La pubblicità ci mostra sempre modelle magre che bevono un particolare tipo di acqua in bottiglia, atleti che ne scelgono un’altra, acqua che fa dimagrire, pratiche bottiglie da portare in borsa.

Si tratta di verità o di marketing? A dire il vero la risposta sta nella seconda opzione. Non esiste infatti particolare motivo per preferire l’acqua in bottiglia all’acqua che esce dai rubinetti. Scopriamo perché.

L’acqua minerale è acqua che proviene da una sorgente di per sè pura e protetta, che sgorga possedendo caratteristiche naturali di qualità. Viene poi imbottigliata da aziende private, in contenitori di vetro o plastica, trasportata su e giù per l’Italia (per l’80% su camion) e venduta negli scaffali di negozi, supermercati o distributori automatici a prezzi più o meno variabili. Per legge questo tipo di acqua viene controllata una volta all’anno da parte delle stesse aziende imbottigliatrici, che inviano un’autocertificazione al Ministero della Salute.

L’acqua minerale subisce pochi trattamenti, oltre all’aggiunta eventuale di anidride carbonica per renderla frizzante, e può essere anche trattata con aria arricchita di ozono per separare alcuni composti quali ferro, manganese, zolfo e il &poco gradito& arsenico.

L’acqua in bottiglia rappresenta un business spesso ingiustificato: nata con finalità terapeutiche, è regolamentata da una legge che prevede &caratteristiche igieniche particolari e proprietà favorevoli alla salute&. Per le acque potabili queste specifiche non sono richieste, e confrontarle è un esercizio errato.

L’acqua del rubinetto: una scelta sicura e controllata

L’acqua del rubinetto può invece avere origini di vario tipo, può essere prelevata direttamente da una fonte e avere già buone qualità naturali, oppure in alcuni casi può avere bisogno di trattamenti che ne migliorino le caratteristiche chimico-fisiche o la rendano più sicura per la salute umana.

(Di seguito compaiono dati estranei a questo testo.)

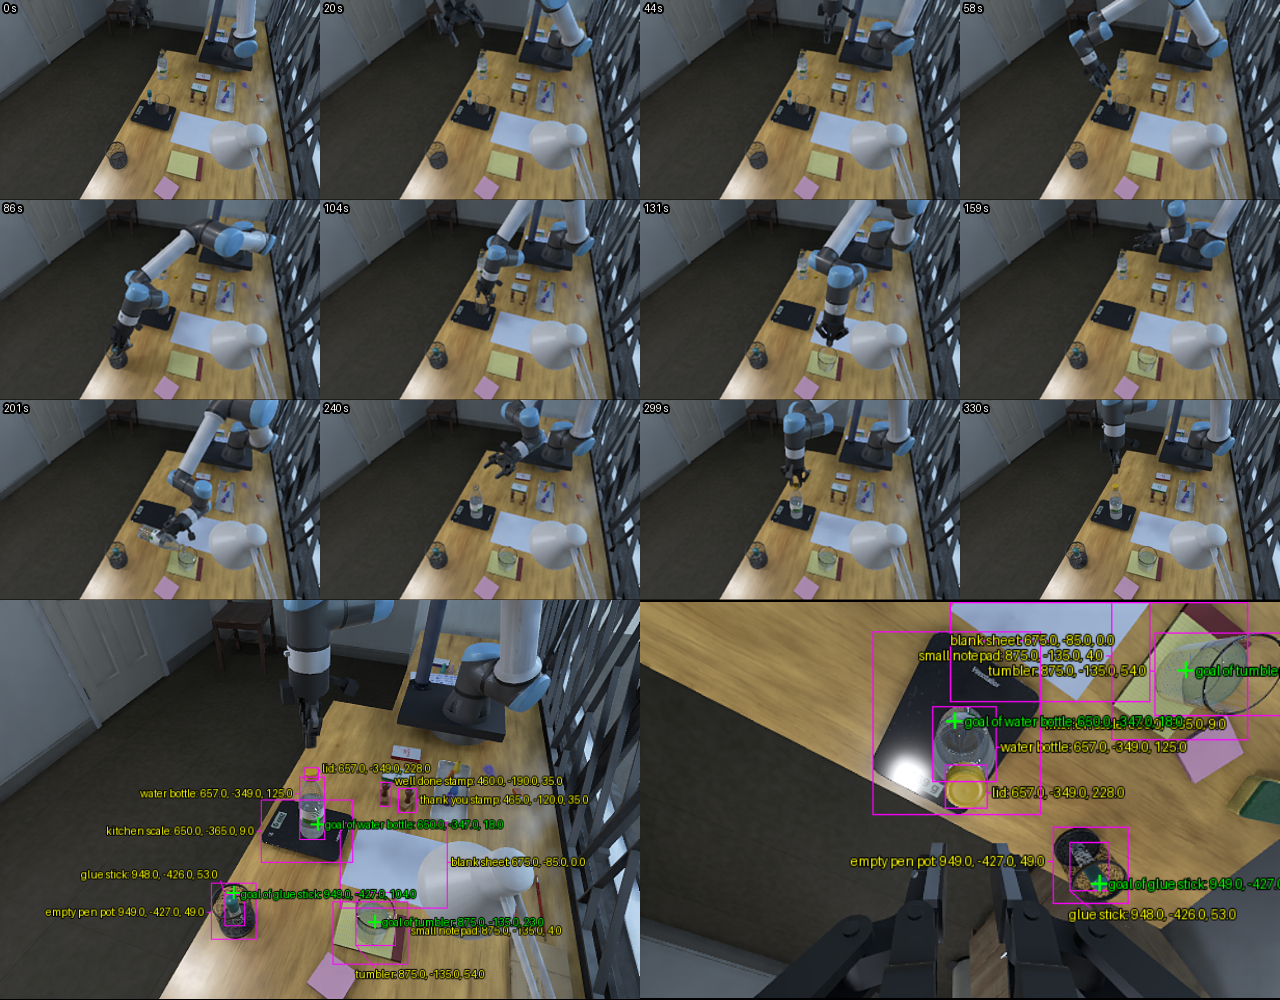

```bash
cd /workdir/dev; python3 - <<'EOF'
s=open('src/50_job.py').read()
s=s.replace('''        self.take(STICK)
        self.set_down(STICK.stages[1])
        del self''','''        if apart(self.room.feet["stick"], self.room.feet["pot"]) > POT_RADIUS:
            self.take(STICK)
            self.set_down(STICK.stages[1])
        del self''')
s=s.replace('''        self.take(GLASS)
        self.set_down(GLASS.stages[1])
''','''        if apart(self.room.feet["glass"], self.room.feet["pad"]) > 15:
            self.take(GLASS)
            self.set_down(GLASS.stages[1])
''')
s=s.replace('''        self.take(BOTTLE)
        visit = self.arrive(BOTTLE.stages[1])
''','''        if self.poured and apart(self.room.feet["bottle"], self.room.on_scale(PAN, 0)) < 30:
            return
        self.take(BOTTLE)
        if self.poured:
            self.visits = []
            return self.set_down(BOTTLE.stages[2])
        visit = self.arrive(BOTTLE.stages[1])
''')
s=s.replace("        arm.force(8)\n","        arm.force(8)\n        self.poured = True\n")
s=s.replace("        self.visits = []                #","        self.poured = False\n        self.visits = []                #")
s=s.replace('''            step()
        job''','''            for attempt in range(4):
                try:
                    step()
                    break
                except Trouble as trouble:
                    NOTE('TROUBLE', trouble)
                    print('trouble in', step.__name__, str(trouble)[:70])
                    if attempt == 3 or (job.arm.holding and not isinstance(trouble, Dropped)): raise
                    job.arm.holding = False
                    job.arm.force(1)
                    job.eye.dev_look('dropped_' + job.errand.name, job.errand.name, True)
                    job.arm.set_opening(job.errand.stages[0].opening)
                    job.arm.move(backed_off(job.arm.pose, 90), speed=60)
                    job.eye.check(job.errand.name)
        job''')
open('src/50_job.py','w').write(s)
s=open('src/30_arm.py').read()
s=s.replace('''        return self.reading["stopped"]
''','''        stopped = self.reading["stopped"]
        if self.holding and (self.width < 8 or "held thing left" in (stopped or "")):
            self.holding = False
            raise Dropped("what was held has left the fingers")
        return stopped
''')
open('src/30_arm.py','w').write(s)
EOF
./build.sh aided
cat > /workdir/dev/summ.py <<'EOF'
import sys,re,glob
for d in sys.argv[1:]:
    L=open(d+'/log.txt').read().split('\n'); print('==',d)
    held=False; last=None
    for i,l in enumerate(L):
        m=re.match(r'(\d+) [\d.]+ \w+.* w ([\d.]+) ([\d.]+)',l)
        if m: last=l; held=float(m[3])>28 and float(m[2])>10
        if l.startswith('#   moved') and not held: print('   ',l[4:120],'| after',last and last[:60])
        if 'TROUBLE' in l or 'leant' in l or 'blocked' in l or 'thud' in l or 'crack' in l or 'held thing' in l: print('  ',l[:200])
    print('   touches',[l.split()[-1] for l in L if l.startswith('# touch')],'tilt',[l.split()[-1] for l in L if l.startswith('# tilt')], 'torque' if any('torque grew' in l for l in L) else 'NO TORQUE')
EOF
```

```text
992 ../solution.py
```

Tutte le acque del rubinetto vengono sottoposte a disinfezione per proteggerle durante il tragitto nelle tubature fino alle nostre case. La legge italiana prevede un minimo di quattro analisi all’anno, numero che aumenta in base al volume di acqua distribuito ogni giorno e alle caratteristiche dell’acquedotto. Le analisi sono svolte sia dalla società che gestisce l’acquedotto che dalle Asl, quindi da due soggetti indipendenti tra loro, che svolgono analisi su 67 differenti parametri, un numero maggiore rispetto a quelli previsti per le acque in bottiglia. In poche parole, l’acqua del sindaco che arriva nelle nostre case non ha niente da invidiare a quella in bottiglia dal punto di vista della qualità, anzi risulta quattro volte più controllata di quella che viene comprata al supermercato.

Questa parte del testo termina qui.